旅を続けている間に、ヒューゴが血を流しているのも見たことがあるし、その体に鼓動が脈打っているのも知っている。
私の戸惑いを知ってか、ヒューゴは私の問には答えず、話を続けた。
「俺の命と引き換えに奴が望んだ代償はその夜すぐにわかった。眠ると俺は地獄にいたんだ。あいつの本体がいる場所にいた」
獣は時に彼に苦痛を与え、時に蹂躙した。甘く囁く時もある。
耐えられなければ復讐を諦めればよいと誘惑する。
それは朝、彼が目覚めるまで続いた。
まるで魂が縛り付けられているかのようだった。
眠れば必ずそこで目覚め、朝になればそこから開放される。苦痛が繰り返される日々にようやく彼は悪魔に魂を売るということがどんな事が悟った。

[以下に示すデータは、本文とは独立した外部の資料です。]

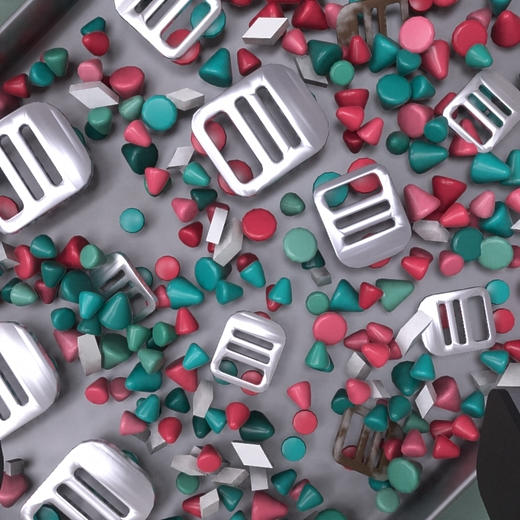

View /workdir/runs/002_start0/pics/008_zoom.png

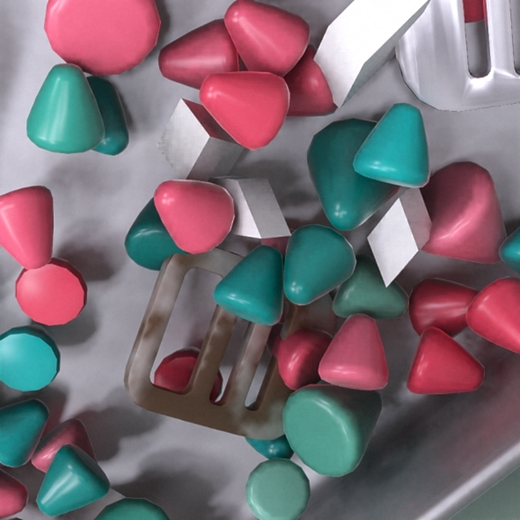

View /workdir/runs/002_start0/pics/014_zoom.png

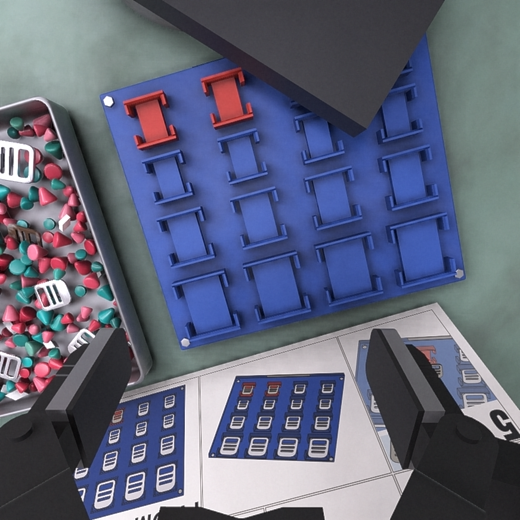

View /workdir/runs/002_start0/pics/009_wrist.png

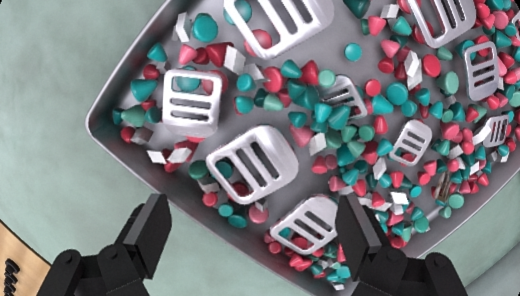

それは獣の悪魔が作り上げた地獄だった。彼が屈するまで、もしくは復讐を遂げるまで、延々と続く地獄。
その話を聞いた時の正直な私の感想といえば、にわかには信じがたいというよりは、これっぽっちも信じていないというのが正しかった。
獣は獣、所詮は動物である。
ヒューゴはなにか妄想にとらわれているのか、悪夢でも見たのではないだろうか。
悪魔などこの世の中にはいないし、死人は生きかえらない。世の中の理である。
しかし、だからといって頭ごなしに否定する必要もなかろうと思った。
そうか、と、いうと、ヒューゴはこんな話を聞かせてごめんと呟いた。
話の内容はどうあれ、ヒューゴが今まで言い淀んでいたことを吐露してくれたのは信頼の証のようで嬉しくもあった。
私はヒューゴを引き寄せ、肩を貸してやろうとした。
「少し眠るといい。その、見ててやるから」
「眠りたくない!今はあそこには行きたくないんだ。時々挫けそうになる…バード、お願いだ。今だけでいいから」
ヒューゴは私に抱きついてくると、口付けてきた。
厚みのある唇が触れると、その唇からは先程から飲んでいた酒の味がした。
「男はダメか?」
「ヒューゴ…」
「今だけ全て忘れたいんだ。忘れさせてくれないか」
多分、ヒューゴも酔っていたが、私もまた酔っていたのだと想う。
そうでなければ、その時劇的におとずれた肉体的精神的変化は説明がつかない。
他人への無関心さでわかると思うが、元々私はあまり性的なことにも興味が薄いたちであるし、とくに今まで男に性的な関心を抱いたこともない。
今まで一切ヒューゴをそんな目で見たことはなかったし、先程の話を聞いた後では躊躇いもあったが、求められているなら、応えてやりたいと思った。
身体の中ポッと火種が灯ったように欲望が生まれ、ゆっくり全身に広がっていった。
すがりつくように口付けてくるヒューゴの顔にそっと触れ、こちらからキスをしかえす。
「優しくする」
「…しなくていい」
優しさに慣れると辛くなるから、と、聞こえた気がしてなんだかそうならざるを得なかったのだろうと思うと切なくなる。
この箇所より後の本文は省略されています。